Pay attention and be firm and proactive if you have an insect bite and a rash

On or about 6/20 my wife had an insect bite. By the 24th this bite which had the appearance at the site of being a bad mosquito bite, was surrounded by a nearly perfect circular ‘rash’ raised and red, about 8-10 inches in DIAMETER!

It was hot to the touch, with the bite just off center. She also had a degree or two of temp, and flu like symptoms.

Time for research on respectable sites before rushing off.

Here is the result of that research which we have BEFORE visiting the primary care physician.
  • The county we live in is at higher, but not the highest risk for Lyme
  • Only 42% of patients who had Lyme in a CDC 2104 paper had the bulls-eye ‘target’ rash. MANY had a rash similar to my wife’s.
  • Usually greater than 2” inches in diameter, often 6-8” Rarely bull’s eye, usually uniformly red
  • ALL patients complained of flu like symptoms
  • Lyme disease is a clinical diagnosis made by a doctor or nurse by examining the patient..lab test are NOT POSSIBLE at the outset
  • Acute Lyme disease is not a laboratory diagnosis; a negative Lyme blood test does not exclude Lyme disease in the first few weeks of the illness.
  • 20% of people have a flu-like illness and NO rash.
  • Fever, aches, and abrupt severe fatigue can be the main symptoms of acute Lyme.
  • Lyme disease WILL affect disparate body systems, INCLUDING the heart, among others
  • The MAJORITY of Lyme diagnoses occur in May-June in the Northeast
So, we have rash, flu like symptoms, fatigue, and armed with info from Mayo, CDC, and various other scholarly articles SUCH AS THIS off to the doctor.

I tell my wife as we go, ‘if I was a doctor and you walked in the door, since the clinical diagnosis MUST be on observation and symptoms, sorry but I would be compelled to treat you as if you had Lyme’. She is scared. So am I.

The Dr. REFUSES to accept that this MIGHT be Lyme (”I KEEP UP ON ALL THIS AND THIS ISN’T LYME’), insists it is contact dermatitis and a virus, and will not Rx the Lyme antibiotic, Doxycycline (which has been around since the 70′s), instead recommends Advil, Tylenol and patience and an Rx for a different antibiotic in case the fever spiked (it did), thus ‘proving’ it is a bacterial infection of other origin, and a steroid cream for the contact dermatitis.
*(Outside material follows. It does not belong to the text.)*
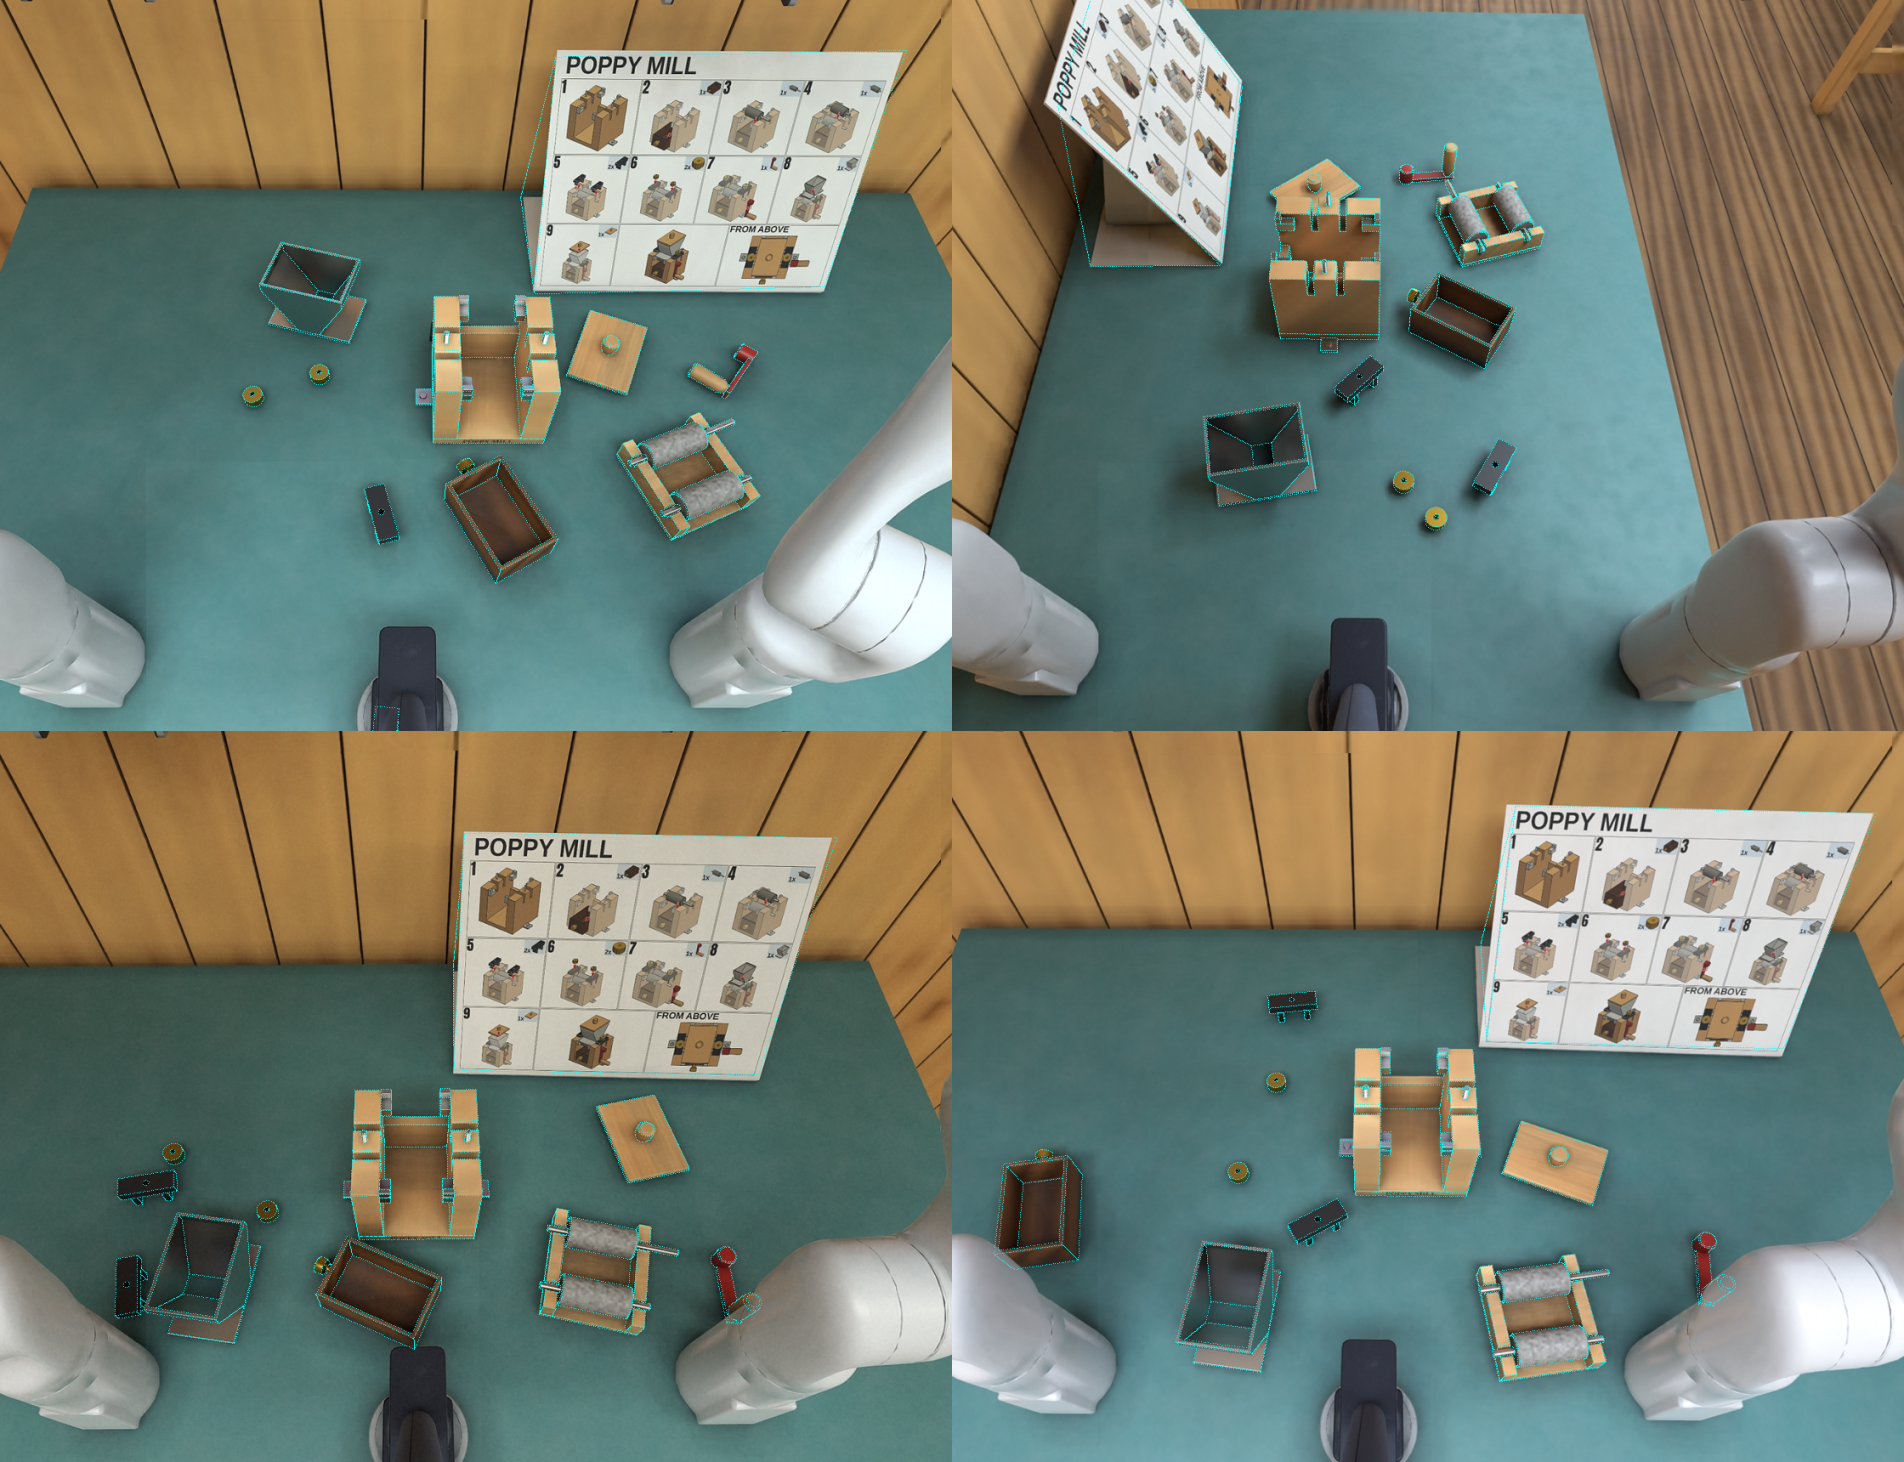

Long story short, symptoms rapidly accelerated and the Physician Assistant did a Lyme test after several weeks, by which time, my wife could not sit down, lie down, sleep, eat, drink, and was continuously rubbing her legs in pain and whimpering. Still the PCP maintained ‘post viral syndrome’ and patience. Normal lab tests are all stone cold normal.

Almost THREE WEEKS and FOUR Dr visits have now taken place. The length of the Rx for doxycycline treatment for Lyme disease? 3 weeks.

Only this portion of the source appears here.